Posterity
Page 26
I want to tell you what some of you may have to think about, since chronologically I'll not outlive any of you . . .
I wish and want and hope to die in my own home. Some of you may want to help me do this.
Rex Kennedy told us that he wanted to die in his own house, “at home.” It was difficult at times, and even painful and unpleasant, but we brought it off. And I must tell you that I myself feel that it was worth any physical and perhaps spiritual inconveniences I had to put up with for a time . . . quarrelling nurses, sad and sometimes scary character-changes in my father. A few hours before Rex died, in a cosmic rage at finding himself only mortal . . . and I know he was frightened too . . . Dr. Bruff said, “You must keep in your mind that this is not your father, the man you have known.” This helped me accept the raging roaring old lion in his next-to-last hours, and the suspicious wily fox of perhaps five days before that. It was not Rex, really, or at least it was not the man I knew as my father and friend.

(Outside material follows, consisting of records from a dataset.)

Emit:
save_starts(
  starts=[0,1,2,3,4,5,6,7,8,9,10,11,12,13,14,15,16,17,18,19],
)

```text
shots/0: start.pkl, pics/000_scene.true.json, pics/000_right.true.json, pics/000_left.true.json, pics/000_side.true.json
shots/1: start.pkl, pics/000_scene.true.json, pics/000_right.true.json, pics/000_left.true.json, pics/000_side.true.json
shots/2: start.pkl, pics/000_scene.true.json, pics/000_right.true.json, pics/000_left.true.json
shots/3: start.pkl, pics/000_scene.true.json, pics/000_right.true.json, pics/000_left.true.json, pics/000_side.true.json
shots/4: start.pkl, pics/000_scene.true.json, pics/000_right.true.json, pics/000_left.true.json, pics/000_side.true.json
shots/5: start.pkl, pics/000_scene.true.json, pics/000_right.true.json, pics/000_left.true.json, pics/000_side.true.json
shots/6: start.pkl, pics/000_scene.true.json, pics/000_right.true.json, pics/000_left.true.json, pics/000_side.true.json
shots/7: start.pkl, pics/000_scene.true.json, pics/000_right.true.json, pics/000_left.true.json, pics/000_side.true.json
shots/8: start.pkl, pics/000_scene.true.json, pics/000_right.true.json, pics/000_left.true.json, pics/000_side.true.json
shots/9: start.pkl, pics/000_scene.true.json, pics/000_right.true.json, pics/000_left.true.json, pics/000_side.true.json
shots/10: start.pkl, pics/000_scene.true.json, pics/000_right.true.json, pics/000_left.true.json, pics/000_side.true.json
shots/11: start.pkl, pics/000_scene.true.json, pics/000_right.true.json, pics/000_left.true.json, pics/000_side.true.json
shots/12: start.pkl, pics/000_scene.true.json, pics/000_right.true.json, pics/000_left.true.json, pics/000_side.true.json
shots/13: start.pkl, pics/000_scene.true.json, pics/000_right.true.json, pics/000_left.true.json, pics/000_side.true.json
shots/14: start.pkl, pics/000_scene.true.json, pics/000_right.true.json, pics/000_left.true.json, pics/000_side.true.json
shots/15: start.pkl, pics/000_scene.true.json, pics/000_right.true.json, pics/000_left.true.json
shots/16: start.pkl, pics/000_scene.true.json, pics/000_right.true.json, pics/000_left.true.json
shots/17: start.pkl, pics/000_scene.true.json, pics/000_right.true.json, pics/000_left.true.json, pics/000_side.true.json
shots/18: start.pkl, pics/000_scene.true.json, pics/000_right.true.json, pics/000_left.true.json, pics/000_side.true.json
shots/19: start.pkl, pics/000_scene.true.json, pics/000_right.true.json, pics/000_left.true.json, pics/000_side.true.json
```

And this may happen with me, although I, and all of you, devoutly hope it will not, and that I can leave the scene easily.
BUT . . .
I want to leave it either by myself or with a few friends, HERE, or with you.
I know that nurses, either RN or “practical,” are hard to find and hard to live with. But they exist. And the situation by the time they are needed is a temporary one. As for the expense, they cost no more than the kind of rest-home or nursing-home you might find, that you would want me to end my life in. There are a few, perhaps, but we all know that most of them are simply living graveyards . . . and that living corpses are not often treated as decently as dead ones.
I hope to leave enough available cash to take care of such possible expenses. If there is not enough, you will simply have to borrow for more. It will be worth the doing, believe me, a few years along . . .
As for the personal physical side, I feel sad if you must try to carry out this wish of mine. I apologize to you now, for whatever trials it may put you through, and I thank you with all my heart. Between and among you, there will be enough energy and love to see the thing through. It may mean a temporary displacement, and it may even change the lives of your children or your friends, but I believe that it will not be bad, eventually. And meanwhile, I'll send this little manifesto to you, and then leave it lay where Jesus flang it.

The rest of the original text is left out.